Indeed, for Rennier, poetics is as indispensable to life as breathing and eating, although it makes no claim to being nearly as practical. “Beauty seems unnecessary,” Rennier writes. “When I tell people the Mass must be a poem, they comment that it’s a nice idea, but then default to arguing for more functional purposes for the Mass. They say it must move our emotions, be relevant, cause sociopolitical change.” But such arguments see majestic oak trees as lumber and a dance of moths as a reason to buy mothballs. Rennier writes, “Poetics is the art of living. For a Christian, it’s also the art of learning to live as a saint, an exploration of what it means to claim that God is remaking us through grace.” We are the poems God is making—and he makes us, or rather, remakes us through the liturgy.
Already, readers may have fairly surmised that The Forgotten Language is not so much about the theological and doctrinal issues involved in the liturgy (although Rennier does include some discussion of these things); rather, Rennier seeks to help us better understand how and why the liturgy reserves for itself a language, much the way poetry does, which offers not simply delight but the graces which will lead us to the ultimate delight—a deeper union with Christ. Rennier works out this thesis through a layering of voices—a polyphony—in both his style and the texture of his thought.

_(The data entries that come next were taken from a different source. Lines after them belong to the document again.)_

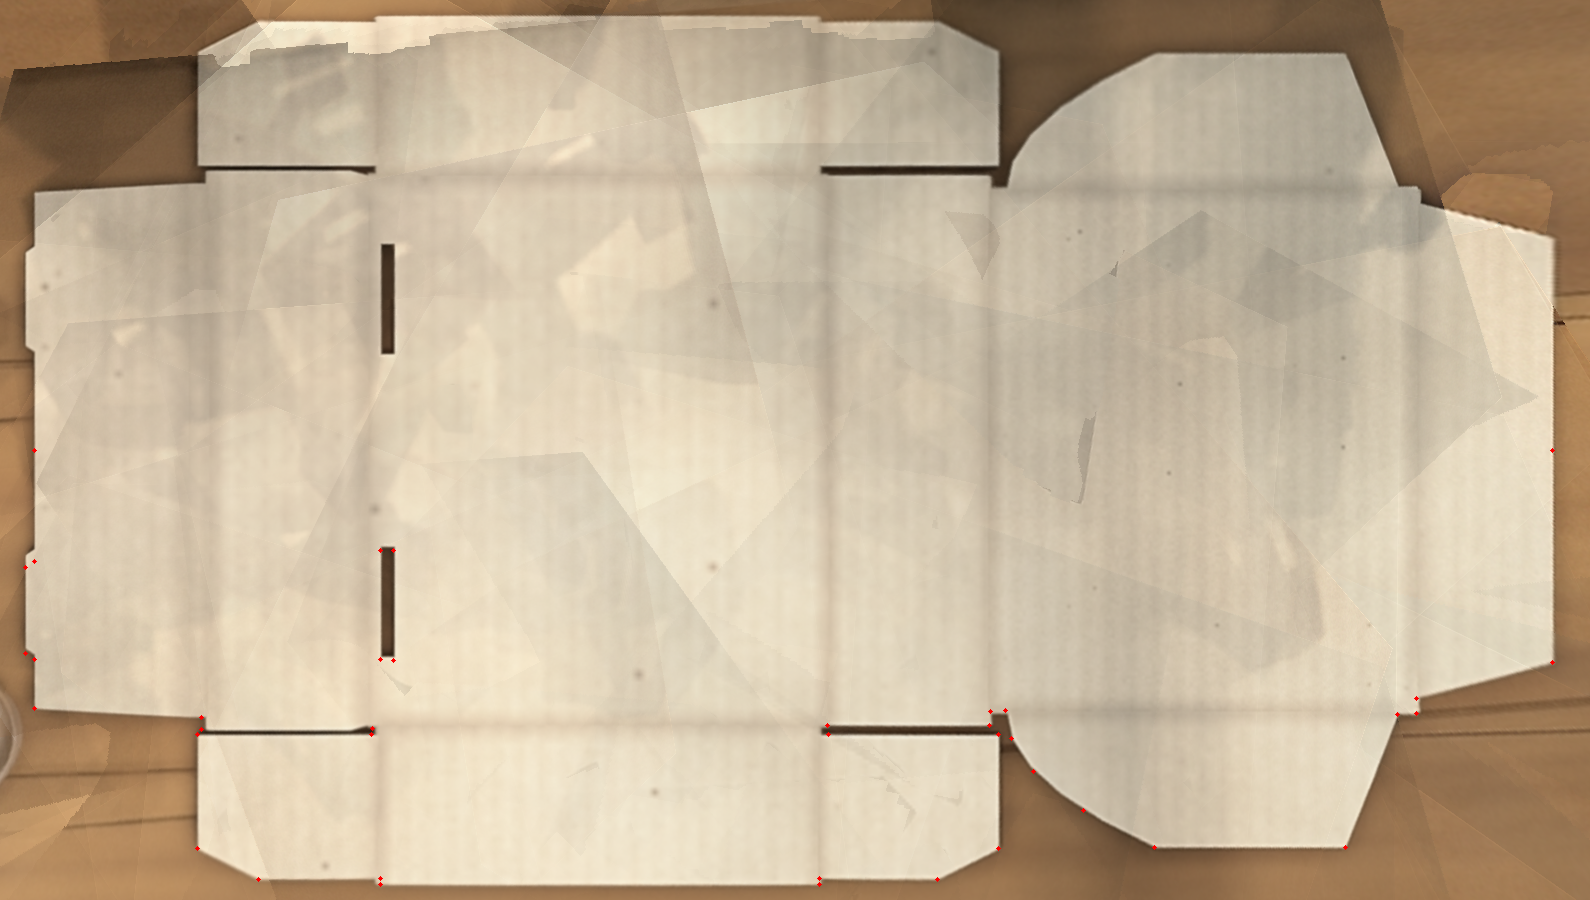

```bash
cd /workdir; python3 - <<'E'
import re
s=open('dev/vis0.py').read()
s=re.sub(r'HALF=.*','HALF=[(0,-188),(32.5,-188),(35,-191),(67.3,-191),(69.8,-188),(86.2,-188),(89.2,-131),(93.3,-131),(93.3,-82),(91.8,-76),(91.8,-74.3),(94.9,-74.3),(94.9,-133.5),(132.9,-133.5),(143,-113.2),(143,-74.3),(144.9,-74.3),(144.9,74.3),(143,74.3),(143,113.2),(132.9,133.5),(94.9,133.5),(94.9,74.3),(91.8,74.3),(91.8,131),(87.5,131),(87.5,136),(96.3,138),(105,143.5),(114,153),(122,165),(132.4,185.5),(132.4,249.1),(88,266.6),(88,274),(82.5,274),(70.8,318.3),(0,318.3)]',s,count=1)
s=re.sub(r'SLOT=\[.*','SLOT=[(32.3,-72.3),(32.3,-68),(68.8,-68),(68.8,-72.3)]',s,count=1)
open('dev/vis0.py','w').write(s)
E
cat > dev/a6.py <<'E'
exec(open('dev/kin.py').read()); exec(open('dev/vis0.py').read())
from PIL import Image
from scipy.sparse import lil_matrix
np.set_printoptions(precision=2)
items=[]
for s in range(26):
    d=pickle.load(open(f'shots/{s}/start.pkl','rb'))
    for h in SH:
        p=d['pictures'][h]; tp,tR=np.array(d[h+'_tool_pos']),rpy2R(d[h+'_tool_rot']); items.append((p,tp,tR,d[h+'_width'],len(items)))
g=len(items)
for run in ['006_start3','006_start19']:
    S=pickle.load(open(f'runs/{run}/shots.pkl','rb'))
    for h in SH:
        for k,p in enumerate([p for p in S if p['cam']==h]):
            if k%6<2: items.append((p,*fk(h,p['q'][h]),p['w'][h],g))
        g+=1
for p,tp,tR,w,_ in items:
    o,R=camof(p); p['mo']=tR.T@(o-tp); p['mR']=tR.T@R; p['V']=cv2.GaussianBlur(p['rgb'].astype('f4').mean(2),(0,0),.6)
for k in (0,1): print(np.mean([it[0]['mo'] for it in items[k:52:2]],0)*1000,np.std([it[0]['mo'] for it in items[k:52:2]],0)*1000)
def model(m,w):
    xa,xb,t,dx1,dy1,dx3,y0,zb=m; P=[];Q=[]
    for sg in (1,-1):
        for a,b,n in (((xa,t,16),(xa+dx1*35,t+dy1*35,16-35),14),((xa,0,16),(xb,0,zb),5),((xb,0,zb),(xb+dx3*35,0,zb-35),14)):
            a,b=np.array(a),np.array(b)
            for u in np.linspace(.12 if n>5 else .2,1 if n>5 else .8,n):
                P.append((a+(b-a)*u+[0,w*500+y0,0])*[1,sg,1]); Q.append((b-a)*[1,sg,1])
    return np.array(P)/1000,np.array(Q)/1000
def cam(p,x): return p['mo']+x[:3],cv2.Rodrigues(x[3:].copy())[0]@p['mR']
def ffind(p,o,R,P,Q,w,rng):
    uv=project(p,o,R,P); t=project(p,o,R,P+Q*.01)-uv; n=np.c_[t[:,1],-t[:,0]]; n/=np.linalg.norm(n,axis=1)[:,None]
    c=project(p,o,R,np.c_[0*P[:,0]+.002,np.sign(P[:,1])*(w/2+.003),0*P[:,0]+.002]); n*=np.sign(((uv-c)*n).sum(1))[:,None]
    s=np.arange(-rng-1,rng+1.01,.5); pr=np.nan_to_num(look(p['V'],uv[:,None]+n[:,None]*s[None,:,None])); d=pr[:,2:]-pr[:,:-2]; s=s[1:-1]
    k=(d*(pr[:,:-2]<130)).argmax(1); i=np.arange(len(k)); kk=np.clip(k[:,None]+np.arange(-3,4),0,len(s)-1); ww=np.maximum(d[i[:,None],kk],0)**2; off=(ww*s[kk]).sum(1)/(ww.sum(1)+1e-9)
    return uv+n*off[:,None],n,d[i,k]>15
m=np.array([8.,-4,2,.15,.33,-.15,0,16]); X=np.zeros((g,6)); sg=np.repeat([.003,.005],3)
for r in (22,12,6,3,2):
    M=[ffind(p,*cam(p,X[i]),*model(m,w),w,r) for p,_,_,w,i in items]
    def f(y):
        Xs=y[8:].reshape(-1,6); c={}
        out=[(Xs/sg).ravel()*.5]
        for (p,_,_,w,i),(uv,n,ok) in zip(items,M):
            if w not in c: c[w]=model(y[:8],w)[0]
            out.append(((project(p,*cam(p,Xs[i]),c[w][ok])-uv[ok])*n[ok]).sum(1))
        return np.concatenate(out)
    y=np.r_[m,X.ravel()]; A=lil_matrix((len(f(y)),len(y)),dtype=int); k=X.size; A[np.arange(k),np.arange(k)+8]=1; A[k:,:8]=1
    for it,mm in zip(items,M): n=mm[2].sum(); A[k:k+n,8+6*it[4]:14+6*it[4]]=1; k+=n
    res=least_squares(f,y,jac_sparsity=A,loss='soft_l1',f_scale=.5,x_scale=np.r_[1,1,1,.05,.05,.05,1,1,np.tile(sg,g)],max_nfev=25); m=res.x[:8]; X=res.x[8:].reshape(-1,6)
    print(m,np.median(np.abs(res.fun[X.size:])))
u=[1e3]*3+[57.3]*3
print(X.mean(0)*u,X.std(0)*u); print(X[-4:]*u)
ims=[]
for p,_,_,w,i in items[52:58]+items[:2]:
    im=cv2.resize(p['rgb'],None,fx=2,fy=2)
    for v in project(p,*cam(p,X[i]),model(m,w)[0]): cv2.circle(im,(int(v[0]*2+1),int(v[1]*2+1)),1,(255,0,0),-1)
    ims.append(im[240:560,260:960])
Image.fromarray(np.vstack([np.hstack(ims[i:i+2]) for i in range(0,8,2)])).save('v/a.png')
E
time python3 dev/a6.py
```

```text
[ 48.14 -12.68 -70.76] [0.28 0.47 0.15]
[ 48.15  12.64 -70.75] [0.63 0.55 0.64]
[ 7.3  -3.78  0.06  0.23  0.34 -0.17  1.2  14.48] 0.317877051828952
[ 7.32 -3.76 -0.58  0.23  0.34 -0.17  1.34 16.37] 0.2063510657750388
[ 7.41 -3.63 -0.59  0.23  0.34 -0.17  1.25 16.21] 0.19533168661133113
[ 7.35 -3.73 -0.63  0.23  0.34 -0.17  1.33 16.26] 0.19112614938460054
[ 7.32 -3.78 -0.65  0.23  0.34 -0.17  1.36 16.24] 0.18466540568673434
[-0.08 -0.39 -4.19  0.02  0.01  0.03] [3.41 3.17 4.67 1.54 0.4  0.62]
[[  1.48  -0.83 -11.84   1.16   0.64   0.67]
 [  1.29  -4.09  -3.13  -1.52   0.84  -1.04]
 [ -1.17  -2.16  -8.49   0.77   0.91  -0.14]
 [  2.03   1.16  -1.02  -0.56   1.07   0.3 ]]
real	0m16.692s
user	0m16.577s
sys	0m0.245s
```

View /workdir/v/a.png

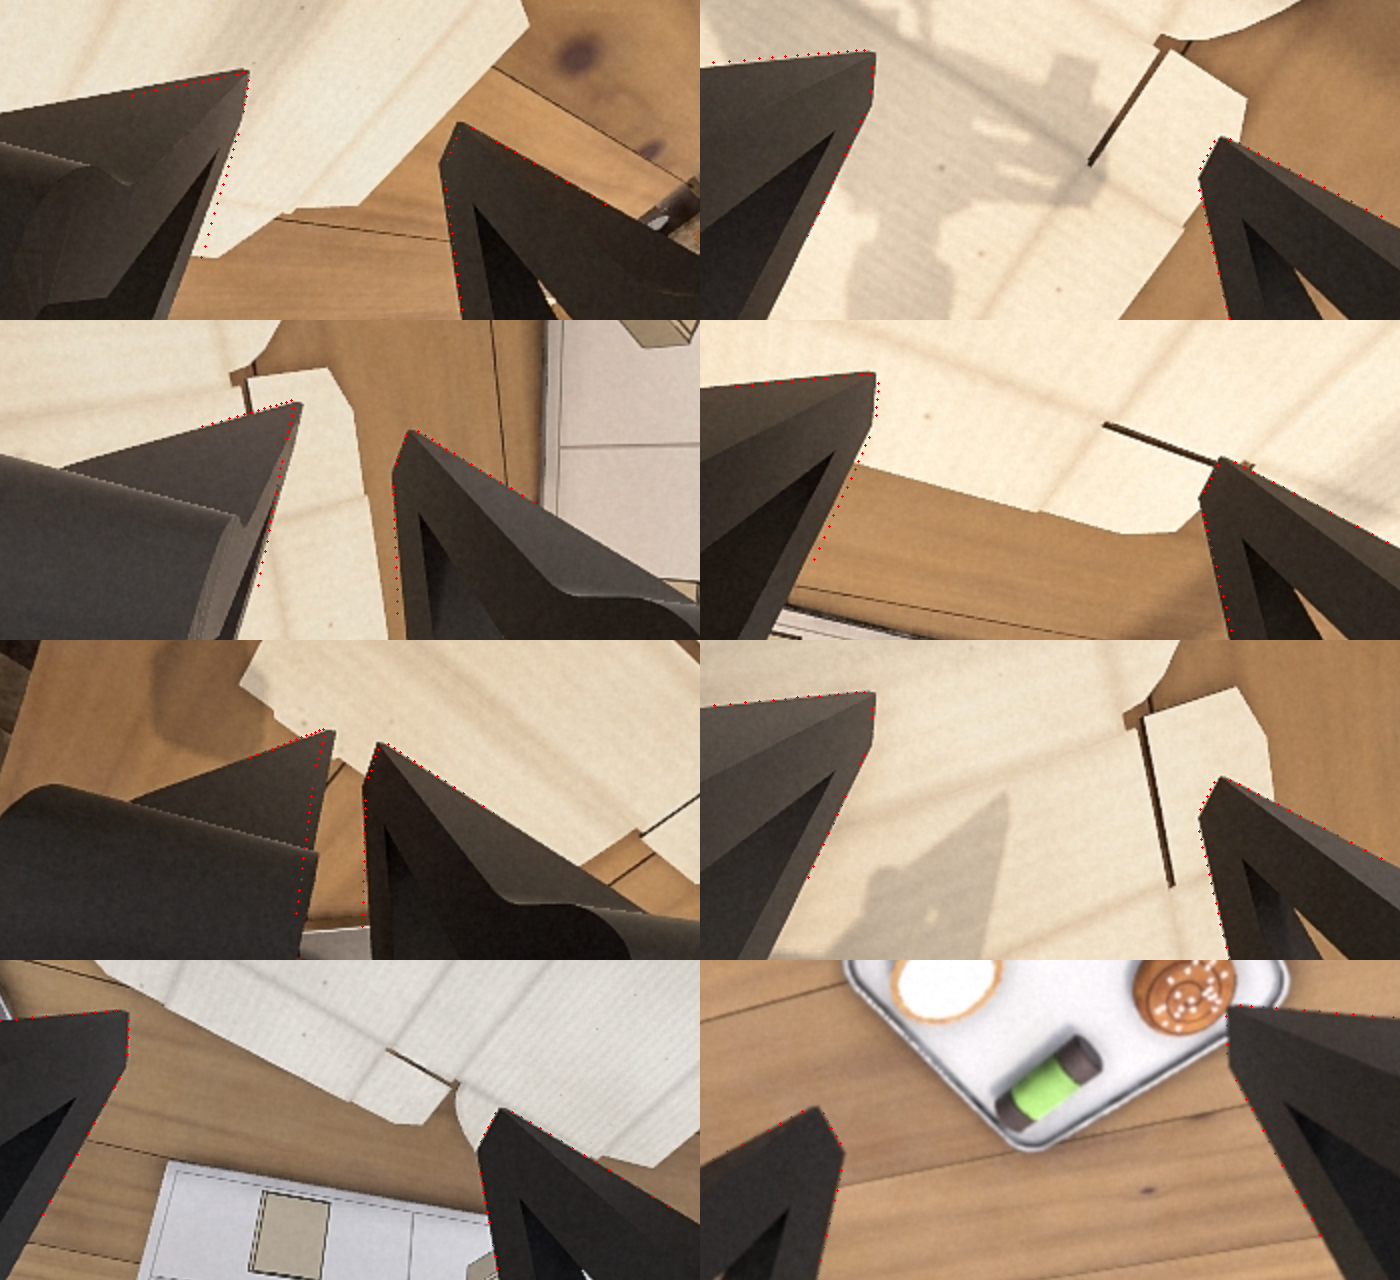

For lovers of poetry, the author includes among these voices a generous variety of versifiers—Gerard Manley Hopkins, Paul Claudel, Wallace Stevens, and T.S. Eliot, and some lesser-known poets, such as Kay Ryan and Wendell Berry (in addition to the usual gang of Christian apologists, including G.K. Chesterton and C.S. Lewis). The poets Rennier cites do not specifically speak to the Catholic liturgy, but they do offer some insights into how we are to approach the liturgy—with mind and heart, intellect and will, married together in the language of the Mass. For instance, American poet laureate Kay Ryan notes, “If we are not compelled to submit in some ways to a poem it cannot change us…. We’re converts here, or we’ve quit.” To which Rennier notes, likewise, “We must fully abandon ourselves to the Mass or better not participate at all.” If such a sentiment seems excessive, you are beginning to understand the urgent premium that Rennier places on the need for beauty in our lives.
On another level, too, Rennier’s layering of voices are different aspects of the author’s own voice: the personal, the professional (i.e., priestly), the scholarly, and the artistic. The author interweaves his own experiences as a married priest—he was ordained a priest in the Anglican Church before becoming Catholic, after which he was ordained a Catholic priest under the Pastoral Provision for former Anglican clergy authorized by Pope John Paul II in 1980—with his journey to conversion, quotidian moments in his Catholic priesthood, and poignant scenes from his homelife. These experiences stand as the basic narrative for the book, but Rennier is not offering a strictly linear autobiography. The anecdotes and insights from daily life often serve as steppingstones to his reflections on the liturgy as the ultimate poem which in turn serve as epiphanies which inform and shape his personal life.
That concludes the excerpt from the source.